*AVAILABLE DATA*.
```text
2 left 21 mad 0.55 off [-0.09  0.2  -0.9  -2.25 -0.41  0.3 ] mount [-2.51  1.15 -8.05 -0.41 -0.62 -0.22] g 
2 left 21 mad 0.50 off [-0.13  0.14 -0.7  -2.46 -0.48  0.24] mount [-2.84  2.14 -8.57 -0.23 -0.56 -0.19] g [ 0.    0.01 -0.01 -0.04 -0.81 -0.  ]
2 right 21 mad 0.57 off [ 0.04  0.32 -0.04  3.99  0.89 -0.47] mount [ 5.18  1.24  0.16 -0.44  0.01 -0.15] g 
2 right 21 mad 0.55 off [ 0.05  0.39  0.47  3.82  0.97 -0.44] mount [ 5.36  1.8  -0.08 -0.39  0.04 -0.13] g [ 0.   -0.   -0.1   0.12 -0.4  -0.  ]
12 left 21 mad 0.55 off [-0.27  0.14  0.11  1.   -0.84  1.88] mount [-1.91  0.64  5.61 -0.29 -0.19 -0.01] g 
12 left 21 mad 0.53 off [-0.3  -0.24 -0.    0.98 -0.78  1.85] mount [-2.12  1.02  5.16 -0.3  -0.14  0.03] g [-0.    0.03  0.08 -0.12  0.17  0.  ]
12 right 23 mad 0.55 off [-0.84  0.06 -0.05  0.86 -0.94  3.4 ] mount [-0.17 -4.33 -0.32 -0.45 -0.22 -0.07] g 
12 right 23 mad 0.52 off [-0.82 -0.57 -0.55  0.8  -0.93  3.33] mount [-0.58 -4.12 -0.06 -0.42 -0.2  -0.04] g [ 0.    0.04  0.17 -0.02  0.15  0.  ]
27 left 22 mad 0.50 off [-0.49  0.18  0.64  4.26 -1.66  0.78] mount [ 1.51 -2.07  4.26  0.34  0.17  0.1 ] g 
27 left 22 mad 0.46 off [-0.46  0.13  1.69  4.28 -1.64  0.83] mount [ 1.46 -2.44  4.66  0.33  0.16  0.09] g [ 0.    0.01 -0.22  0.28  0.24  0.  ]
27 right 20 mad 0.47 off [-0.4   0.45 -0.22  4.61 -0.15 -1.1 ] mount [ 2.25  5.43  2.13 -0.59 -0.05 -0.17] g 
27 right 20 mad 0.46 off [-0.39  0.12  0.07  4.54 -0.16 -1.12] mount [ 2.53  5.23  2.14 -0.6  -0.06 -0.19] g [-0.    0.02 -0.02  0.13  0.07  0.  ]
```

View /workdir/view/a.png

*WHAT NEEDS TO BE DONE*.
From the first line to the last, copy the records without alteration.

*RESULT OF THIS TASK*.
```text
2 left 21 mad 0.55 off [-0.09  0.2  -0.9  -2.25 -0.41  0.3 ] mount [-2.51  1.15 -8.05 -0.41 -0.62 -0.22] g 
2 left 21 mad 0.50 off [-0.13  0.14 -0.7  -2.46 -0.48  0.24] mount [-2.84  2.14 -8.57 -0.23 -0.56 -0.19] g [ 0.    0.01 -0.01 -0.04 -0.81 -0.  ]
2 right 21 mad 0.57 off [ 0.04  0.32 -0.04  3.99  0.89 -0.47] mount [ 5.18  1.24  0.16 -0.44  0.01 -0.15] g 
2 right 21 mad 0.55 off [ 0.05  0.39  0.47  3.82  0.97 -0.44] mount [ 5.36  1.8  -0.08 -0.39  0.04 -0.13] g [ 0.   -0.   -0.1   0.12 -0.4  -0.  ]
12 left 21 mad 0.55 off [-0.27  0.14  0.11  1.   -0.84  1.88] mount [-1.91  0.64  5.61 -0.29 -0.19 -0.01] g 
12 left 21 mad 0.53 off [-0.3  -0.24 -0.    0.98 -0.78  1.85] mount [-2.12  1.02  5.16 -0.3  -0.14  0.03] g [-0.    0.03  0.08 -0.12  0.17  0.  ]
12 right 23 mad 0.55 off [-0.84  0.06 -0.05  0.86 -0.94  3.4 ] mount [-0.17 -4.33 -0.32 -0.45 -0.22 -0.07] g 
12 right 23 mad 0.52 off [-0.82 -0.57 -0.55  0.8  -0.93  3.33] mount [-0.58 -4.12 -0.06 -0.42 -0.2  -0.04] g [ 0.    0.04  0.17 -0.02  0.15  0.  ]
27 left 22 mad 0.50 off [-0.49  0.18  0.64  4.26 -1.66  0.78] mount [ 1.51 -2.07  4.26  0.34  0.17  0.1 ] g 
27 left 22 mad 0.46 off [-0.46  0.13  1.69  4.28 -1.64  0.83] mount [ 1.46 -2.44  4.66  0.33  0.16  0.09] g [ 0.    0.01 -0.22  0.28  0.24  0.  ]
27 right 20 mad 0.47 off [-0.4   0.45 -0.22  4.61 -0.15 -1.1 ] mount [ 2.25  5.43  2.13 -0.59 -0.05 -0.17] g 
27 right 20 mad 0.46 off [-0.39  0.12  0.07  4.54 -0.16 -1.12] mount [ 2.53  5.23  2.14 -0.6  -0.06 -0.19] g [-0.    0.02 -0.02  0.13  0.07  0.  ]
```

View /workdir/view/a.png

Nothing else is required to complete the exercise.